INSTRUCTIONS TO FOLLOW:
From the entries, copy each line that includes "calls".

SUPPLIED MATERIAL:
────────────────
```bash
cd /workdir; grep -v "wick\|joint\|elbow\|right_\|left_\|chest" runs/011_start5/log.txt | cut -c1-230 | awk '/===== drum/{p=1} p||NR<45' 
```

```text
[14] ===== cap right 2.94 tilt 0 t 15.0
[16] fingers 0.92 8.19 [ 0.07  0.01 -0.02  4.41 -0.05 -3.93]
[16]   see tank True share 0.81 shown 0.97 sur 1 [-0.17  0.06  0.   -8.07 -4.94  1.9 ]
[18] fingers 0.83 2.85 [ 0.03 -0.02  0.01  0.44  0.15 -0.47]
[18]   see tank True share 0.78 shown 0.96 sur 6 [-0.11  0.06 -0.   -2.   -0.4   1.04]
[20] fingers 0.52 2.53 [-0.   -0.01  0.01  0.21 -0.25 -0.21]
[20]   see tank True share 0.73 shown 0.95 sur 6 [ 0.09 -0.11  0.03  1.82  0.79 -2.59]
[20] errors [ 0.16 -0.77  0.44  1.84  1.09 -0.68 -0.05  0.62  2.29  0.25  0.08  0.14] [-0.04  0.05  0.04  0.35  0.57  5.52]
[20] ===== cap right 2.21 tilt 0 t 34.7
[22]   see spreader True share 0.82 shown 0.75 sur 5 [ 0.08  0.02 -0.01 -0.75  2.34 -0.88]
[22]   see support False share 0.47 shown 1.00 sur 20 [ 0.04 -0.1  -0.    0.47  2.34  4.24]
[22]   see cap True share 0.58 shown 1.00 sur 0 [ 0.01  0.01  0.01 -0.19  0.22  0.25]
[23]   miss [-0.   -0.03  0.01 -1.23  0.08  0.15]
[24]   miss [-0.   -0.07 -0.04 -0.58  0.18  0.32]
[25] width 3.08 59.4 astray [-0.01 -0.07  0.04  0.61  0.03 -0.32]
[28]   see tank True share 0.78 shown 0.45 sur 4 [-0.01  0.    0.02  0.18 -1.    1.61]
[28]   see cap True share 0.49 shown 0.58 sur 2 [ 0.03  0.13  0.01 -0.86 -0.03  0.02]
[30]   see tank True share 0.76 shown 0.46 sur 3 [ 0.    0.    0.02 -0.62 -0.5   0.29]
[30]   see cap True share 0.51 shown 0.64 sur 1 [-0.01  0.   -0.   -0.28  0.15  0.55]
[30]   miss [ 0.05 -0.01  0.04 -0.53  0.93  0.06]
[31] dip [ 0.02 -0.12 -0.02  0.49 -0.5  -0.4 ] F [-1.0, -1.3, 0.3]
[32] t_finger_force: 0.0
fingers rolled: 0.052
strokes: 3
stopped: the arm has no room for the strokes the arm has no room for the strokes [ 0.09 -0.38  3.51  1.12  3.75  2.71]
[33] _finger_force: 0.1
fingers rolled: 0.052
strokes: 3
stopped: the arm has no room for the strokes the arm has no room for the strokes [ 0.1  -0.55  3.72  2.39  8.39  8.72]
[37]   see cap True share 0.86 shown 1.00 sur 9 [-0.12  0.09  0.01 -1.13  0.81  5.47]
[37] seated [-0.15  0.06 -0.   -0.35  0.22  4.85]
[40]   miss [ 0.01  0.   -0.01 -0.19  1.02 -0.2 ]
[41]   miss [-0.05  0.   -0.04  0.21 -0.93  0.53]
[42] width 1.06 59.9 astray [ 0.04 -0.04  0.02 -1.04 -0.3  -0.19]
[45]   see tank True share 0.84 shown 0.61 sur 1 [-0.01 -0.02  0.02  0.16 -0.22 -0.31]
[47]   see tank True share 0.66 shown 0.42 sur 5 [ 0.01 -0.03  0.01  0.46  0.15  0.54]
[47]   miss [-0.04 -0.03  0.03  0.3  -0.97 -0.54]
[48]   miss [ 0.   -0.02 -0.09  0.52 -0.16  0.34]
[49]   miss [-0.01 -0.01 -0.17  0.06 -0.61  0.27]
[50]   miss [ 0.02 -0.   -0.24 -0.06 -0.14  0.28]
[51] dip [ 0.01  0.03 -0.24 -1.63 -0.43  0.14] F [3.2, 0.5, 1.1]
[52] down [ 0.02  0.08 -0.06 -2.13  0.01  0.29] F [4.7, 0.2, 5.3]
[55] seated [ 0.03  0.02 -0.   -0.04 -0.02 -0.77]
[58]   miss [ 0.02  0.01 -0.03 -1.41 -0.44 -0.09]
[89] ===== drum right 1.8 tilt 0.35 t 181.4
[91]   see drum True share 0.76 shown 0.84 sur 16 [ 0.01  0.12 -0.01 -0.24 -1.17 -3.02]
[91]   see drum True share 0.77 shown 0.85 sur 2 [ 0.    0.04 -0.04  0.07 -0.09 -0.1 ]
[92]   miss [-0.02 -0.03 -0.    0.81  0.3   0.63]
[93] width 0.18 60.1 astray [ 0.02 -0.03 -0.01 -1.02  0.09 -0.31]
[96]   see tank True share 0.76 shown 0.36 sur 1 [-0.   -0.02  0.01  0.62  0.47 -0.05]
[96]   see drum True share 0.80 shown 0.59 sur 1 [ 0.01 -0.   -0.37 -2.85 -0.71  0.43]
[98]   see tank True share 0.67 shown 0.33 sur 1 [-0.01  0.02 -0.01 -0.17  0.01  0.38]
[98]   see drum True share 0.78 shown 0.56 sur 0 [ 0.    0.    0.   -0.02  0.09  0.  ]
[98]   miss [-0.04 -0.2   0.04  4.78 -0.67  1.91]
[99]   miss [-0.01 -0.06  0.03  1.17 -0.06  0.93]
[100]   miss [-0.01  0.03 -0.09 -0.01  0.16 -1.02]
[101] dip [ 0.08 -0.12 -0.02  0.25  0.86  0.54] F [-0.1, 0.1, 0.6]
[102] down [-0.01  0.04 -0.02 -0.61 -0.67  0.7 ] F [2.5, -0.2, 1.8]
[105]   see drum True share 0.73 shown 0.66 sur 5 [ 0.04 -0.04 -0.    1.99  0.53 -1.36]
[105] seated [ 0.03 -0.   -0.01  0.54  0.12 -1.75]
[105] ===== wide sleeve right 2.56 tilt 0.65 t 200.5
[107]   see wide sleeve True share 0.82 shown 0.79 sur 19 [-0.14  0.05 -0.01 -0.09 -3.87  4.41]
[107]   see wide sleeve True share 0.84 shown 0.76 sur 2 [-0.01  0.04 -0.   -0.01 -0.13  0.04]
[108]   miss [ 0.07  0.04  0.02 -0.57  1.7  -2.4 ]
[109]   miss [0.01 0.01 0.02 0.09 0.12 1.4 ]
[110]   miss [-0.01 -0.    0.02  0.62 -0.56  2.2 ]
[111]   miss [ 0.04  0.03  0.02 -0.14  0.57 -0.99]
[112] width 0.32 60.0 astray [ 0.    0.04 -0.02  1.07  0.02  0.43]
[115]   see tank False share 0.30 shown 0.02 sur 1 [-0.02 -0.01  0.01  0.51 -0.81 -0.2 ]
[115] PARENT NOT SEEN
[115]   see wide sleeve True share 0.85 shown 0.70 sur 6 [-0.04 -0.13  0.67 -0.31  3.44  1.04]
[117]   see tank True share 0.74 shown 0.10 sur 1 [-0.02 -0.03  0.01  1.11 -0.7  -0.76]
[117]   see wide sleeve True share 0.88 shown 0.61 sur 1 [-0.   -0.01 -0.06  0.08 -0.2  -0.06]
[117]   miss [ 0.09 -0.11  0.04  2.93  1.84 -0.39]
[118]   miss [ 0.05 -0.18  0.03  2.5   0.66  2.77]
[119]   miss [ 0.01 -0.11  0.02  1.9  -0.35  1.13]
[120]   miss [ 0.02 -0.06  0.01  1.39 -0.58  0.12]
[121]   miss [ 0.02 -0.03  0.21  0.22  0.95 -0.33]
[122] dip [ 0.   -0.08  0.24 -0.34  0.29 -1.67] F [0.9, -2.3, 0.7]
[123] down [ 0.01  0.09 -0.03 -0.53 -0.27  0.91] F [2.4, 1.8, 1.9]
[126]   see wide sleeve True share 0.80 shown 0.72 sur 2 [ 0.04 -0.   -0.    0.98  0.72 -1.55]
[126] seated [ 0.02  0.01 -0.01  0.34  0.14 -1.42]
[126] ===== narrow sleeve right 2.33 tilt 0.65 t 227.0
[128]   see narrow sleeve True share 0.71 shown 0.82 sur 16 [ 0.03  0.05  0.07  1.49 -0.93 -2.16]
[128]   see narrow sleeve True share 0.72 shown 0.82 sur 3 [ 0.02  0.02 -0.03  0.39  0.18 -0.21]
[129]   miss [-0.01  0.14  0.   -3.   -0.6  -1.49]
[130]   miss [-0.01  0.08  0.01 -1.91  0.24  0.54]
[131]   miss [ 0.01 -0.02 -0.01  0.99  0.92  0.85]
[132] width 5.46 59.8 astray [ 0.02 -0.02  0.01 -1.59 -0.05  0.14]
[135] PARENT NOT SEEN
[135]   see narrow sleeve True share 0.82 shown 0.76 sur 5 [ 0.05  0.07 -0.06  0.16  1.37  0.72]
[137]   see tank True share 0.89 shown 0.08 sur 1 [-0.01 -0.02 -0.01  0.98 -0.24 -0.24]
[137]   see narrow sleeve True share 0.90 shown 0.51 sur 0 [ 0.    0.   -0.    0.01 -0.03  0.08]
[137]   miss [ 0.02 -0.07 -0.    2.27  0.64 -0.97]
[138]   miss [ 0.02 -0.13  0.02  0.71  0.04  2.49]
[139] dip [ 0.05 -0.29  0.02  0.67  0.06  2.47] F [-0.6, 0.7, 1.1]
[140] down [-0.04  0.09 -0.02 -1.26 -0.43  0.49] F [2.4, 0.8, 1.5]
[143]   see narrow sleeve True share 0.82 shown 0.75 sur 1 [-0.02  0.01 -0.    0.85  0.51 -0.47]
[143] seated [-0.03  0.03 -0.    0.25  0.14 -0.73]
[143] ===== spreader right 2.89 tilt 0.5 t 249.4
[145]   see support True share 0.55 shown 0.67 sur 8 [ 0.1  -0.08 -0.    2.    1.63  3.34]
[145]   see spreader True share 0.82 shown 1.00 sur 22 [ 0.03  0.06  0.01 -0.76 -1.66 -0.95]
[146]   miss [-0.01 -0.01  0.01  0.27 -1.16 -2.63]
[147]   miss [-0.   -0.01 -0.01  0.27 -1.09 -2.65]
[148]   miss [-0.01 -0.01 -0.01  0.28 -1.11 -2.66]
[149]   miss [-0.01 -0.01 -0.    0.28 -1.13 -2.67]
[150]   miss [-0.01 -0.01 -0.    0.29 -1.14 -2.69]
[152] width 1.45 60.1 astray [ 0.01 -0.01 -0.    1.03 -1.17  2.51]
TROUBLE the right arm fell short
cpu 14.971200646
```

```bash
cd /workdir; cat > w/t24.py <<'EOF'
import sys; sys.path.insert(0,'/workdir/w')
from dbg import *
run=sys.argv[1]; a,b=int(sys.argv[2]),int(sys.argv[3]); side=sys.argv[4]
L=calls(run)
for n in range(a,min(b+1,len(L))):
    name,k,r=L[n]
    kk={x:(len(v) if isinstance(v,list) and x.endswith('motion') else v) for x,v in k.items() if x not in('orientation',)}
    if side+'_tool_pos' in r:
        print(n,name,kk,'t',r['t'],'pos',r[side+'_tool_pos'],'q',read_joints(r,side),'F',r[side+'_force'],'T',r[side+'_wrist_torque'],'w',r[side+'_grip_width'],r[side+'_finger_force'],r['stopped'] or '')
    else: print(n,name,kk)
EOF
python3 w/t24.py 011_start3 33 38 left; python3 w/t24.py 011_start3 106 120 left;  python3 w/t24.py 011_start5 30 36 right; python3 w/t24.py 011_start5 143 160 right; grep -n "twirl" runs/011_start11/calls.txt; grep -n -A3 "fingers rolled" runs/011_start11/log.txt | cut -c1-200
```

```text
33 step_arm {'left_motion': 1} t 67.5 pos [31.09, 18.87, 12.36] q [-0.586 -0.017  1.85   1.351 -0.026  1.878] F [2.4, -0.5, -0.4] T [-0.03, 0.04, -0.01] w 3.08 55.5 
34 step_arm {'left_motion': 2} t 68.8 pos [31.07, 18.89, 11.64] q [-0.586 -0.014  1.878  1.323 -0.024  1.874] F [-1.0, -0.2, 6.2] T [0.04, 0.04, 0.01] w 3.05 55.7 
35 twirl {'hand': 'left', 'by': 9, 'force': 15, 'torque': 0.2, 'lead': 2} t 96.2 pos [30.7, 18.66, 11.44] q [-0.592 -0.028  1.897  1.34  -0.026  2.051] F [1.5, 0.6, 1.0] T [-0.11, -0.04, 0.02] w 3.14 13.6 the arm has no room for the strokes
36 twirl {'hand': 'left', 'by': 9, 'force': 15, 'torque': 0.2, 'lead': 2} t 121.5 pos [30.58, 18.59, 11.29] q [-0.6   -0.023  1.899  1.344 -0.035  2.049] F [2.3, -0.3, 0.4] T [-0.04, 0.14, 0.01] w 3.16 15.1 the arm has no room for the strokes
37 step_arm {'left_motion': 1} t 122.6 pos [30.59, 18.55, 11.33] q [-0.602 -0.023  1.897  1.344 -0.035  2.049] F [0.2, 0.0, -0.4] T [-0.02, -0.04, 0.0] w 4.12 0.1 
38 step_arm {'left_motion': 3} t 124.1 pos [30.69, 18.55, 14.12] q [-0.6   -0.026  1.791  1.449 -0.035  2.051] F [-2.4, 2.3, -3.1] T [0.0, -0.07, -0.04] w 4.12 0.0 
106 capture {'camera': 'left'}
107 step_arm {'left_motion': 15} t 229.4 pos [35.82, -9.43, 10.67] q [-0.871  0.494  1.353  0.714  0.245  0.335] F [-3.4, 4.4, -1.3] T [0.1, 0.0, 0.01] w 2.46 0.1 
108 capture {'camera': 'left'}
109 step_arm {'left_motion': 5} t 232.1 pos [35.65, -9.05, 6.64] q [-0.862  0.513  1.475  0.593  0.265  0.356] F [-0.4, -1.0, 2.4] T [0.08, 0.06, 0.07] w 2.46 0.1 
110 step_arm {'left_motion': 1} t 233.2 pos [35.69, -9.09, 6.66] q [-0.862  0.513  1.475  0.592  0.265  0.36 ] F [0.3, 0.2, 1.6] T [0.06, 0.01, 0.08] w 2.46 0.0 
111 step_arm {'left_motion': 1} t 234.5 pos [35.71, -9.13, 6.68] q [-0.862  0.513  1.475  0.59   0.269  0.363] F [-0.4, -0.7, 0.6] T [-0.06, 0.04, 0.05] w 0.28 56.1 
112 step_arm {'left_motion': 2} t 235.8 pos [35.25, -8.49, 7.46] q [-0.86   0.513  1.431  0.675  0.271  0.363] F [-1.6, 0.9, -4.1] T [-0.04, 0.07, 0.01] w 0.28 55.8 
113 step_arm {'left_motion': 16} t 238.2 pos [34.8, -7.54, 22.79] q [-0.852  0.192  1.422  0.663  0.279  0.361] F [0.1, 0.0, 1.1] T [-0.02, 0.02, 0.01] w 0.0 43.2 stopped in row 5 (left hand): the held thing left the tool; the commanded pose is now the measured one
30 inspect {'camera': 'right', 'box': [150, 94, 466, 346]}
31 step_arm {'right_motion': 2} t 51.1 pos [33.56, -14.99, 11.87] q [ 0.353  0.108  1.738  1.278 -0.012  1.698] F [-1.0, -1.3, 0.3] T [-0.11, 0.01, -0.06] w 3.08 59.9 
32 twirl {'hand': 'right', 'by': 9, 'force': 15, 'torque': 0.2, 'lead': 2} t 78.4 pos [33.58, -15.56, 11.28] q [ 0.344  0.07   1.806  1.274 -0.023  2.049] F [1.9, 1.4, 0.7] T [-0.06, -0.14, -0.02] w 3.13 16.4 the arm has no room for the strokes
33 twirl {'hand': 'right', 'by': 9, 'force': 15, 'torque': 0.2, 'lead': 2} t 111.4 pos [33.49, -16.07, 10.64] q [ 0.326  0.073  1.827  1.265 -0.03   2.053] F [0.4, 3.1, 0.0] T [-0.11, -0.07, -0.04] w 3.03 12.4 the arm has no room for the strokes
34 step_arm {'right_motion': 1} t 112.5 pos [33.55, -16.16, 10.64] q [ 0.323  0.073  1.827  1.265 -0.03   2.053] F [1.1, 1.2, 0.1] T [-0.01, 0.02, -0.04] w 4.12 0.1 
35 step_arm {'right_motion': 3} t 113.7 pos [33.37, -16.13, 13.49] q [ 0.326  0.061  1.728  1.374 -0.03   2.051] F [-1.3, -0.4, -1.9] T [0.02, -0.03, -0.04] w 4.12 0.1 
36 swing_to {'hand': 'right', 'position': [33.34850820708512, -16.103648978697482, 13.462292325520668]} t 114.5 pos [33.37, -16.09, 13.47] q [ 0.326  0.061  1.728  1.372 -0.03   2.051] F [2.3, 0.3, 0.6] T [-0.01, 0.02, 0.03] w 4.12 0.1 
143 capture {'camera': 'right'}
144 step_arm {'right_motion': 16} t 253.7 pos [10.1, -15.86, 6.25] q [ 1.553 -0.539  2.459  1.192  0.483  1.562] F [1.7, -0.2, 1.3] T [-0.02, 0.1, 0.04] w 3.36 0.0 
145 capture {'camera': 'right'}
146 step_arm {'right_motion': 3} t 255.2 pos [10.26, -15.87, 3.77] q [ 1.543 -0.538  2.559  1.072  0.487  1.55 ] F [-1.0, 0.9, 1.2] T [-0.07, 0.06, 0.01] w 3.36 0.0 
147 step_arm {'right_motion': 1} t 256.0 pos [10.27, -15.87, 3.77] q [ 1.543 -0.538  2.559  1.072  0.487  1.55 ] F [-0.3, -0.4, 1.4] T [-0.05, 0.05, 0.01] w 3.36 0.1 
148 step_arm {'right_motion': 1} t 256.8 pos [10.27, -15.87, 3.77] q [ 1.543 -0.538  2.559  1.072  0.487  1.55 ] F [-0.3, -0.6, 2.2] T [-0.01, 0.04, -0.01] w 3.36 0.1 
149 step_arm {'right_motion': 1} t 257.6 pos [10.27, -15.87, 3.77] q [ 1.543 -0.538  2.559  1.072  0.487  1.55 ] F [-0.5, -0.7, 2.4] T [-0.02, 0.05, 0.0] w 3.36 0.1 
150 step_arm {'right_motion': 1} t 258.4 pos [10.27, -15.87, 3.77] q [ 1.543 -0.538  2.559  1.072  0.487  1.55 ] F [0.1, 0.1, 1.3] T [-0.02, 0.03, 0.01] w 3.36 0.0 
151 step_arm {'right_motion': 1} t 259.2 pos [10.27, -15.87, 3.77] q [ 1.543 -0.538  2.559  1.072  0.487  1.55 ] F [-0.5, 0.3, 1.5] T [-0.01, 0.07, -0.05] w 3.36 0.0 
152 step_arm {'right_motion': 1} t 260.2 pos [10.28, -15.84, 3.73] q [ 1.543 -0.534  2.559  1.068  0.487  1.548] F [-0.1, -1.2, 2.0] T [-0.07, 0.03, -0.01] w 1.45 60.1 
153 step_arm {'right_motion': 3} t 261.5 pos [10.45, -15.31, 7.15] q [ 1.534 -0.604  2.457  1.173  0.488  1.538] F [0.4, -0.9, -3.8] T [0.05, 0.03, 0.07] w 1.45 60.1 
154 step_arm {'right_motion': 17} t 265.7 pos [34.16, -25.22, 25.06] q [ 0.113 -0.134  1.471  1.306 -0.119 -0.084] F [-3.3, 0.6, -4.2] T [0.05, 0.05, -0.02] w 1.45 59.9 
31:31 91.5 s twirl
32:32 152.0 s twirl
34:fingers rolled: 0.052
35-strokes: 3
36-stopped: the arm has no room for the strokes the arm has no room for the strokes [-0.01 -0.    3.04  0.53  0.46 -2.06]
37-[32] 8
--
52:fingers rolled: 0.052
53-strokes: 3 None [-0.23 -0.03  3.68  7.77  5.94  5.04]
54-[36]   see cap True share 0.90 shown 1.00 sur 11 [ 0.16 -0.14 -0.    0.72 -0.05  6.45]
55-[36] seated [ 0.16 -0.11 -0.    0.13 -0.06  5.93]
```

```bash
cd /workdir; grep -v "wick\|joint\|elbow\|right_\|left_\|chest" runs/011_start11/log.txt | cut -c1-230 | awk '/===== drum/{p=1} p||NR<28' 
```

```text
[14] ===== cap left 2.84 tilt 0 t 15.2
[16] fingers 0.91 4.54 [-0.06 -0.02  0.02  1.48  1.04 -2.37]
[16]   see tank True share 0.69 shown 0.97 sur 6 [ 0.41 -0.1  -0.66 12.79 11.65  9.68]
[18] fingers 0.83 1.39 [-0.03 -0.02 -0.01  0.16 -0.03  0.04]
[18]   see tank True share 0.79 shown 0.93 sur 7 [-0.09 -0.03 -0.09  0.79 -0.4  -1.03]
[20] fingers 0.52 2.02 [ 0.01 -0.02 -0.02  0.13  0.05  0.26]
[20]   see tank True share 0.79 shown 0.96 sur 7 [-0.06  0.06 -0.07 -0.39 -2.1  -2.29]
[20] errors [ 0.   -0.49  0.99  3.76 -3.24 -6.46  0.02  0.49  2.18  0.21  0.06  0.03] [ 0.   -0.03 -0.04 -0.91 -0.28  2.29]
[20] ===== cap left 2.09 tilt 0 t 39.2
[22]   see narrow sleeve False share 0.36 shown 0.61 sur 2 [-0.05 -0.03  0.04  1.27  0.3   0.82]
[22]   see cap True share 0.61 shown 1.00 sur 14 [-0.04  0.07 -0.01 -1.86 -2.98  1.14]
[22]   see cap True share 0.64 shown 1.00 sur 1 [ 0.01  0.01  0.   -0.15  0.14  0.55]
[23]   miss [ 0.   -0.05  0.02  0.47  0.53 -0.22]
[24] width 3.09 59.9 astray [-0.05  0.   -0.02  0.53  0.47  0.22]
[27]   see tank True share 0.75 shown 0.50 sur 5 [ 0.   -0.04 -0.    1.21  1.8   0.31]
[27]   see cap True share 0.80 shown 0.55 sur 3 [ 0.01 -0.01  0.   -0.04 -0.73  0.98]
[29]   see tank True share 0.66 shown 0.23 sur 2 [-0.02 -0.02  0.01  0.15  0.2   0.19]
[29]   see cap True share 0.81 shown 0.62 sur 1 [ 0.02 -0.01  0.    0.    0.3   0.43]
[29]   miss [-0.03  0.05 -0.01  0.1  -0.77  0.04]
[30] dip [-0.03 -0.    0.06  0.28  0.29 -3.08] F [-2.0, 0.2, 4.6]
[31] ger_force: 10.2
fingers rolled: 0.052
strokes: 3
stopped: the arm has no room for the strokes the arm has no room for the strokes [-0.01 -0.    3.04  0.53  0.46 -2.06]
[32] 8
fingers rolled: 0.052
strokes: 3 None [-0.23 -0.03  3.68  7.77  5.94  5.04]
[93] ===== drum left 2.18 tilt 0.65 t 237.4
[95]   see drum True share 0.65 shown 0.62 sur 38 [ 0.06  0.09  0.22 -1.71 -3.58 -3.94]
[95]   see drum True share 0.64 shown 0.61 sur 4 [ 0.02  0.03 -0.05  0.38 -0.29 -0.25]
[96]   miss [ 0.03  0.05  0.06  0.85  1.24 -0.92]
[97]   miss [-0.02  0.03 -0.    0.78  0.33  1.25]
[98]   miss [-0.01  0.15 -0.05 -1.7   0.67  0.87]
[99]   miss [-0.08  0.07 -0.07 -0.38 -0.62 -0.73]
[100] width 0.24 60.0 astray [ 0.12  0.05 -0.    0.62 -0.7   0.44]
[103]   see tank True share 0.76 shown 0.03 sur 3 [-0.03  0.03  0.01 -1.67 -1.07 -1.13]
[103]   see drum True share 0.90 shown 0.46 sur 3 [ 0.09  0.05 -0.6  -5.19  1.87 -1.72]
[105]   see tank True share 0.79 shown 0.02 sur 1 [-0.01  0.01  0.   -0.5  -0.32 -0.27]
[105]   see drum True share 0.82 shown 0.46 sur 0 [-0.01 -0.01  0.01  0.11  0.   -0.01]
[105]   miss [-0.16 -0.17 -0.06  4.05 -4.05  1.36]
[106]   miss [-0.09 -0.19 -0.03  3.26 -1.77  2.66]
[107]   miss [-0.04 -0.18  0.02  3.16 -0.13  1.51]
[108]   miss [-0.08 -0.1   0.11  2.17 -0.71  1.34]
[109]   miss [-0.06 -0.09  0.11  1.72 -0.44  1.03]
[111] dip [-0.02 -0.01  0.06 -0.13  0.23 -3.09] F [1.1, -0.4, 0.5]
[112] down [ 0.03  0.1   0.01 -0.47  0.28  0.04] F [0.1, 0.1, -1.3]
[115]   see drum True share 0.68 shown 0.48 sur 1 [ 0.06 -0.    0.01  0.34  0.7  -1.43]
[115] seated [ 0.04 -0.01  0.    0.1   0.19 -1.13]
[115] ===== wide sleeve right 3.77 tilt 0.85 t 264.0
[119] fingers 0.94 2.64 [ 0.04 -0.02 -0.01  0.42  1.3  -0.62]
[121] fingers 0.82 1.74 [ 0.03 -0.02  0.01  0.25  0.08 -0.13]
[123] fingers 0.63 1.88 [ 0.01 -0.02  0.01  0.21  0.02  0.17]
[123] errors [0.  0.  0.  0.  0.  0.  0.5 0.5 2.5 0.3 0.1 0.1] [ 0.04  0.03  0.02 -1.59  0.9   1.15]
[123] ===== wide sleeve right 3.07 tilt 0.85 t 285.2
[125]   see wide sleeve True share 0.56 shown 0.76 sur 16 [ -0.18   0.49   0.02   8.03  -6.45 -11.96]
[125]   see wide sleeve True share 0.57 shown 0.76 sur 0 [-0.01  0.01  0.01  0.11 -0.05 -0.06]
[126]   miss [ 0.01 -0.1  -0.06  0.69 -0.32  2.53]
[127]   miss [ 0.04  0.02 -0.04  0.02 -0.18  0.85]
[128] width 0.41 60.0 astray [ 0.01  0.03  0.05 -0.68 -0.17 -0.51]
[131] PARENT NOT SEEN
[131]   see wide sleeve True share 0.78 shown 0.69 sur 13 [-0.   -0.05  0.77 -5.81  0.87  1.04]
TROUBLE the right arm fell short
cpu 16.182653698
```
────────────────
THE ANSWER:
L=calls(run)
python3 w/t24.py 011_start3 33 38 left; python3 w/t24.py 011_start3 106 120 left;  python3 w/t24.py 011_start5 30 36 right; python3 w/t24.py 011_start5 143 160 right; grep -n "twirl" runs/011_start11/calls.txt; grep -n -A3 "fingers rolled" runs/011_start11/log.txt | cut -c1-200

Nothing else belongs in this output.